Predicting the risk of type 2 diabetes mellitus (T2DM) emergence in 5 years using mammography images: a comparison study between radiomics and deep learning algorithm.

作者信息

Letchumanan Nishta, Hanaoka Shouhei, Takenaga Tomomi, Suzuki Yusuke, Nakao Takahiro, Nomura Yukihiro, Yoshikawa Takeharu, Abe Osamu

机构信息

The University of Tokyo, Department of Radiology, Graduate School of Medicine, Tokyo, Japan.

The University of Tokyo Hospital, Department of Radiology, Tokyo, Japan.

出版信息

J Med Imaging (Bellingham). 2025 Jan;12(1):014501. doi: 10.1117/1.JMI.12.1.014501. Epub 2025 Jan 6.

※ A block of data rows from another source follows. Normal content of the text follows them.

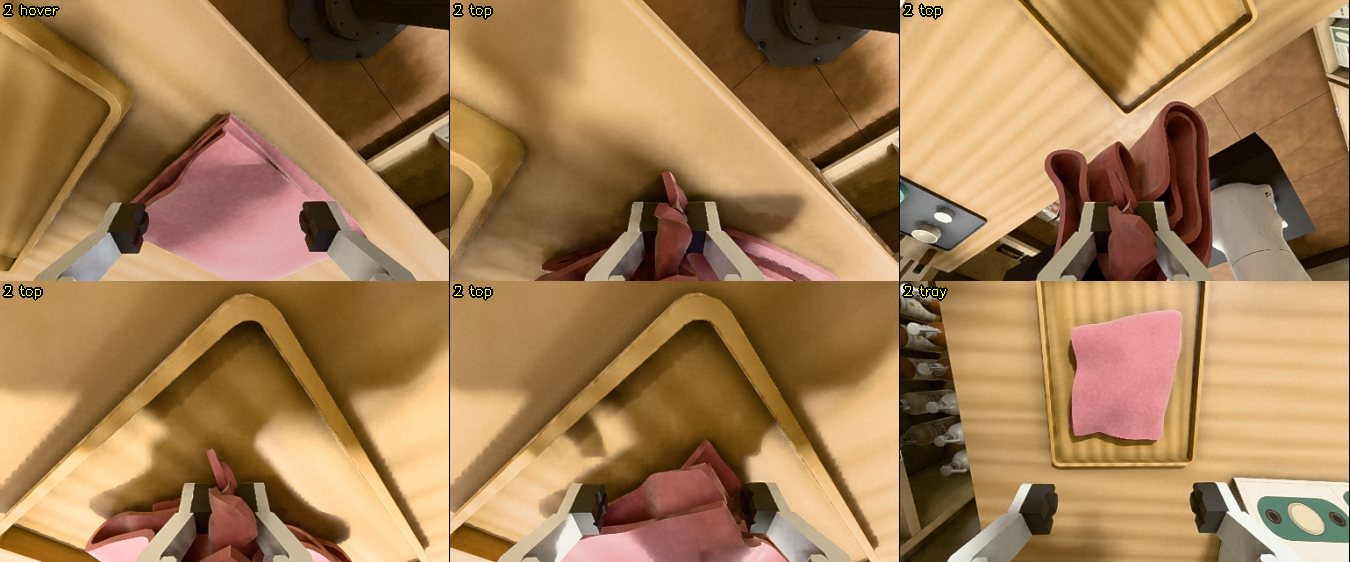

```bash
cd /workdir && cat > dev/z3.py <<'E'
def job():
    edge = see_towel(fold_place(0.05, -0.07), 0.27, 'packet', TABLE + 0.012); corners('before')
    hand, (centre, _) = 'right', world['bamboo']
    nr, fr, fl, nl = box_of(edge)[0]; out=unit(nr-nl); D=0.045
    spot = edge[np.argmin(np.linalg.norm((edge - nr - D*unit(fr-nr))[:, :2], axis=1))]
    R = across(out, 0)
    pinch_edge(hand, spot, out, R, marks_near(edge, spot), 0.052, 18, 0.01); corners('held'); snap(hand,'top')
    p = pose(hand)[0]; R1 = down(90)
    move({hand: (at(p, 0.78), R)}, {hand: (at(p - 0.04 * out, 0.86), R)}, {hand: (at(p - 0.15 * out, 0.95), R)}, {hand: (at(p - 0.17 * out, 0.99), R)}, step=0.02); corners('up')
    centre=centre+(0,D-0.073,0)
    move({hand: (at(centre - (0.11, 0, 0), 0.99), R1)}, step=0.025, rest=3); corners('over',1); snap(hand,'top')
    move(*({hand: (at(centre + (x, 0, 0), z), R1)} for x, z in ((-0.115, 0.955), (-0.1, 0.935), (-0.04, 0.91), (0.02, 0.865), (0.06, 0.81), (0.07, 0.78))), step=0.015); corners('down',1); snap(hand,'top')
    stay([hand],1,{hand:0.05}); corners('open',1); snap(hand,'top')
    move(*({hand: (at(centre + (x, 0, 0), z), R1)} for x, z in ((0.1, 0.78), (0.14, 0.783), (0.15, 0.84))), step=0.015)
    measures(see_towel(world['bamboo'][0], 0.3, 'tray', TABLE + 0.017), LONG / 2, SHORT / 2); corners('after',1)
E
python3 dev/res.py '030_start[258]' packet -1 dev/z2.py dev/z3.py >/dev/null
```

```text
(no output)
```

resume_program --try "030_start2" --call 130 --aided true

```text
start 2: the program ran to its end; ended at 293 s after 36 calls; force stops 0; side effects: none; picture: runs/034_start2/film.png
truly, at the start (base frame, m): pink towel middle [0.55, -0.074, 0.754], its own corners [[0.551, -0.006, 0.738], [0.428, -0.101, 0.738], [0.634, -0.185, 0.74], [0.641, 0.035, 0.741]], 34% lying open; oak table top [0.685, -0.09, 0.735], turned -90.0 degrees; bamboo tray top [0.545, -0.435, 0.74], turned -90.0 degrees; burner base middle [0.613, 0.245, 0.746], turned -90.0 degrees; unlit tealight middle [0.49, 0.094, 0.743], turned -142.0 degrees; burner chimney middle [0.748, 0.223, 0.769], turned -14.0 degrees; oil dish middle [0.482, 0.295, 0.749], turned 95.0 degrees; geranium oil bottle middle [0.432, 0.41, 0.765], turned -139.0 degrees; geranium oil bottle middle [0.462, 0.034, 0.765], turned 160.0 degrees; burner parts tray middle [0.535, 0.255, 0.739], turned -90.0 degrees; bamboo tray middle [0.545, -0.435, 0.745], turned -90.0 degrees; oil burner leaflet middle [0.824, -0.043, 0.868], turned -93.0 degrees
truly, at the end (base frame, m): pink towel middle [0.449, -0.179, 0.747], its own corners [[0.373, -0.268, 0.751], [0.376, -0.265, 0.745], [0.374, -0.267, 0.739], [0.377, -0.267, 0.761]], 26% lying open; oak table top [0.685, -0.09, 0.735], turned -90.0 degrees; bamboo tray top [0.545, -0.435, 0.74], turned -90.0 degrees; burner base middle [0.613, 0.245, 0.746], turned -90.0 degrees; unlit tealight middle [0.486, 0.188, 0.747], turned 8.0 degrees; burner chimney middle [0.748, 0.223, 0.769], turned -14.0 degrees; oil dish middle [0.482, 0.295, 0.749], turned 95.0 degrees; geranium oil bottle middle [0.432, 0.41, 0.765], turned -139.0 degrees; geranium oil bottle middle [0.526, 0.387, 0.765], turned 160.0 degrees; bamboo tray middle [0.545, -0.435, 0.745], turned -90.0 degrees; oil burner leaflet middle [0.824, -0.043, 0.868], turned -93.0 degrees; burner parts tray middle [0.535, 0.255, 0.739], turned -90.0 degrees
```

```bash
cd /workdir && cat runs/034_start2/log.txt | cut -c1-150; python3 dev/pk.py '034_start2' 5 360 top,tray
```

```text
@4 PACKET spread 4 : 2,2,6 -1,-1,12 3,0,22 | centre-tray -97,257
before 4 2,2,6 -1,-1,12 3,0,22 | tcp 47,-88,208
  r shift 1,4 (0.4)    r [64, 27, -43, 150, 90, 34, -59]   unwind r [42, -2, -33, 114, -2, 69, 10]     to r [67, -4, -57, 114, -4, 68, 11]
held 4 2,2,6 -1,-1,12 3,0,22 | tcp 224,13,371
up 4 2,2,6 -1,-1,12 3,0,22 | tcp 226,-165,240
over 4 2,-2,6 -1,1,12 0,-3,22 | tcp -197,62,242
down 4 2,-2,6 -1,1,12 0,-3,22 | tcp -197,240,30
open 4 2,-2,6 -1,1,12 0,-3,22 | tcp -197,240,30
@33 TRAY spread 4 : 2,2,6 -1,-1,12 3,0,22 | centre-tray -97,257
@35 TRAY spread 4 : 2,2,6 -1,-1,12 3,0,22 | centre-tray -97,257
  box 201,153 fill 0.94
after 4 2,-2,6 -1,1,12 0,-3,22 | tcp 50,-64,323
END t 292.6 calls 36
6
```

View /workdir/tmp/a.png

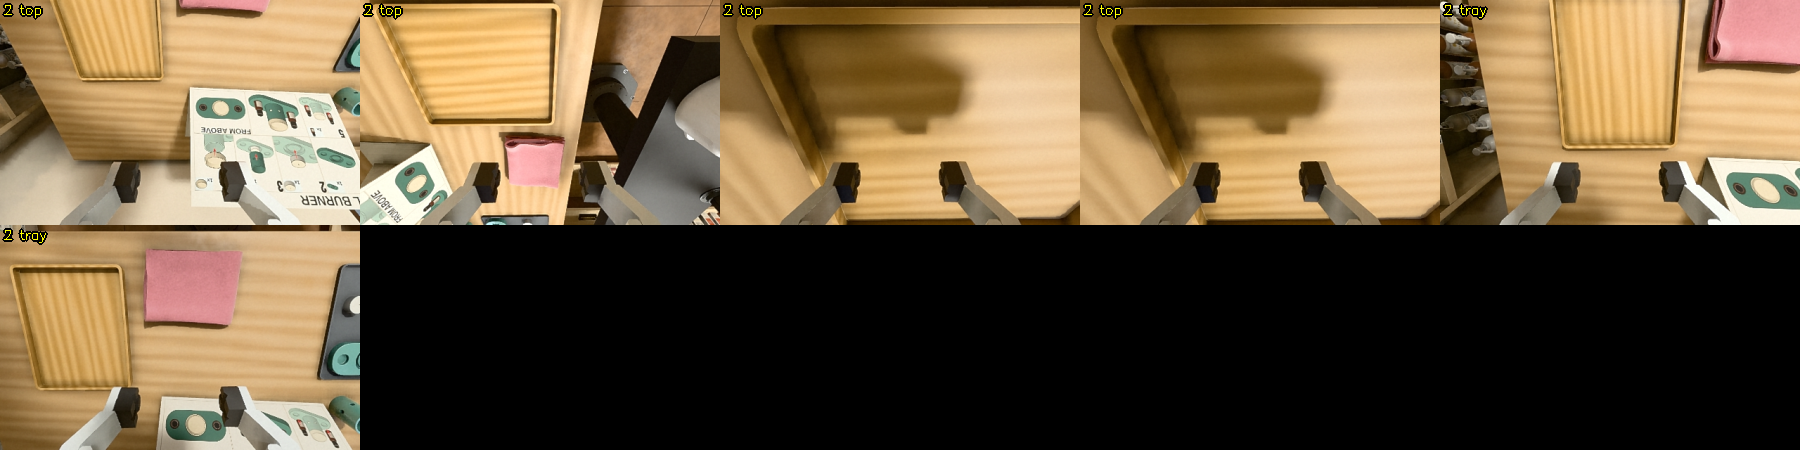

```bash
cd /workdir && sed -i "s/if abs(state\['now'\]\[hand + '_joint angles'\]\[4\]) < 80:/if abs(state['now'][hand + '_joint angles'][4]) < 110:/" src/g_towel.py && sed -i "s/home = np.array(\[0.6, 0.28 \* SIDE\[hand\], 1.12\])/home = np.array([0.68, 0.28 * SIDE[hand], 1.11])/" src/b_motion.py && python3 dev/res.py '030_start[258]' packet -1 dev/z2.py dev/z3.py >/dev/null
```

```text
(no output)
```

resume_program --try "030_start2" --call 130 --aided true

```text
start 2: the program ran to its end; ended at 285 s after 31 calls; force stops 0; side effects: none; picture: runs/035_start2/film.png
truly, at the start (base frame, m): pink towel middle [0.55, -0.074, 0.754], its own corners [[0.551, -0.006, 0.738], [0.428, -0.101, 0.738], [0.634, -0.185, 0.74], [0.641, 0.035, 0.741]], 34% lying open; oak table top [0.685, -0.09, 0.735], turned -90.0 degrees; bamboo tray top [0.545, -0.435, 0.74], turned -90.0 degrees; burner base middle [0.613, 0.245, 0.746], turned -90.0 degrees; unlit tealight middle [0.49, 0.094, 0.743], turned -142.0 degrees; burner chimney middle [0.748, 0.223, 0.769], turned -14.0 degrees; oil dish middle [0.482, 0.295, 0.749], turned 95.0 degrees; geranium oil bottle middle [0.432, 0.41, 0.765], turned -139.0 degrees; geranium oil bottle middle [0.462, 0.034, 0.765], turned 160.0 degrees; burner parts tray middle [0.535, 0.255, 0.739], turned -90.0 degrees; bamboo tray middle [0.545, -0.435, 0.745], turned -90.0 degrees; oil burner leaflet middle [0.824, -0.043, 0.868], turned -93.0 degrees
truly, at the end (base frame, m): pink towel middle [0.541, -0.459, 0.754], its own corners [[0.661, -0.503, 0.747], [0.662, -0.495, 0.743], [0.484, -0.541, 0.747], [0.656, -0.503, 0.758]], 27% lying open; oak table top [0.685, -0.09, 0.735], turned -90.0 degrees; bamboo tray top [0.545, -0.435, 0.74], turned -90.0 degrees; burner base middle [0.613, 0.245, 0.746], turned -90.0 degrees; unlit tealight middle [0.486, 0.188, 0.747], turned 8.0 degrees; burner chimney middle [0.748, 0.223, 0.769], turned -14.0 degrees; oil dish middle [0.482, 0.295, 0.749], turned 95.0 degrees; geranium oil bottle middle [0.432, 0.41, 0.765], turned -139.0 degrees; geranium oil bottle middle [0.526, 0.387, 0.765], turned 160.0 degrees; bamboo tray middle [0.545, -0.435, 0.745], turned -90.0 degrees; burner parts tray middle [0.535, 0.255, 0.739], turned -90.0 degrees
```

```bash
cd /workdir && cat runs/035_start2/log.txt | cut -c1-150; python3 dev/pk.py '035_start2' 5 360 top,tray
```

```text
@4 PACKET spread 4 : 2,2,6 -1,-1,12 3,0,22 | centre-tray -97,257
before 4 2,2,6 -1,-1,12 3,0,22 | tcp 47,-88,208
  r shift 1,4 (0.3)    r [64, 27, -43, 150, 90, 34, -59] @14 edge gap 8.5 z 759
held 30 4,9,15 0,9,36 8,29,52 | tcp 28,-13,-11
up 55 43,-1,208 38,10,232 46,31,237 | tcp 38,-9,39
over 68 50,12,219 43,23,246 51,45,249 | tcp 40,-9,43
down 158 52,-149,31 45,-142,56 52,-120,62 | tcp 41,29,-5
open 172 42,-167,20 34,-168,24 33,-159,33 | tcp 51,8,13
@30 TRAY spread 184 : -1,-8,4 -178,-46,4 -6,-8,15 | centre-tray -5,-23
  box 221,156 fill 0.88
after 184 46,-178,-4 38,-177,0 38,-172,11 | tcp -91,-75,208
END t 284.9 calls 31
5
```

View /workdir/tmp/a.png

DOI:10.1117/1.JMI.12.1.014501
PMID:39776665
原文链接:https://pmc.ncbi.nlm.nih.gov/articles/PMC11702674/
Abstract

PURPOSE

The prevalence of type 2 diabetes mellitus (T2DM) has been steadily increasing over the years. We aim to predict the occurrence of T2DM using mammography images within 5 years using two different methods and compare their performance.

APPROACH

We examined 312 samples, including 110 positive cases (developed T2DM after 5 years) and 202 negative cases (did not develop T2DM) using two different methods. In the first method, a radiomics-based approach, we utilized radiomics features and machine learning (ML) algorithms. The entire breast region was chosen as the region of interest for extracting radiomics features. Then, a binary breast image was created from which we extracted 668 features and analyzed them using various ML algorithms. In the second method, a complex convolutional neural network (CNN) with a modified ResNet architecture and various kernel sizes was applied to raw mammography images for the prediction task. A nested, stratified five-fold cross-validation was done for both parts A and B to compute accuracy, sensitivity, specificity, and area under the receiver operating curve (AUROC). Hyperparameter tuning was also done to enhance the model's performance and reliability.

RESULTS

The radiomics approach's light gradient boosting model gave 68.9% accuracy, 30.7% sensitivity, 89.5% specificity, and 0.63 AUROC. The CNN method achieved an AUROC of 0.58 over 20 epochs.

CONCLUSION

Radiomics outperformed CNN by 0.05 in terms of AUROC. This may be due to the more straightforward interpretability and clinical relevance of predefined radiomics features compared with the complex, abstract features learned by CNNs.

摘要

目的

多年来,2型糖尿病(T2DM)的患病率一直在稳步上升。我们旨在使用两种不同方法,通过乳房X光图像预测5年内T2DM的发生情况,并比较它们的性能。

方法

我们使用两种不同方法检查了312个样本,包括110个阳性病例(5年后发展为T2DM)和202个阴性病例(未发展为T2DM)。在第一种基于放射组学的方法中,我们利用了放射组学特征和机器学习(ML)算法。选择整个乳房区域作为提取放射组学特征的感兴趣区域。然后,创建一个二元乳房图像,从中提取668个特征,并使用各种ML算法进行分析。在第二种方法中,将具有修改后的ResNet架构和各种内核大小的复杂卷积神经网络(CNN)应用于原始乳房X光图像以进行预测任务。对A部分和B部分都进行了嵌套分层五折交叉验证,以计算准确率、灵敏度、特异性和受试者工作特征曲线下面积(AUROC)。还进行了超参数调整,以提高模型的性能和可靠性。

结果

放射组学方法的轻梯度提升模型的准确率为68.9%,灵敏度为30.7%,特异性为89.5%,AUROC为0.63。CNN方法在20个轮次中的AUROC为0.58。

结论

在AUROC方面,放射组学比CNN高出0.05。这可能是因为与CNN学习的复杂抽象特征相比,预定义放射组学特征的解释性更直接且与临床相关性更强。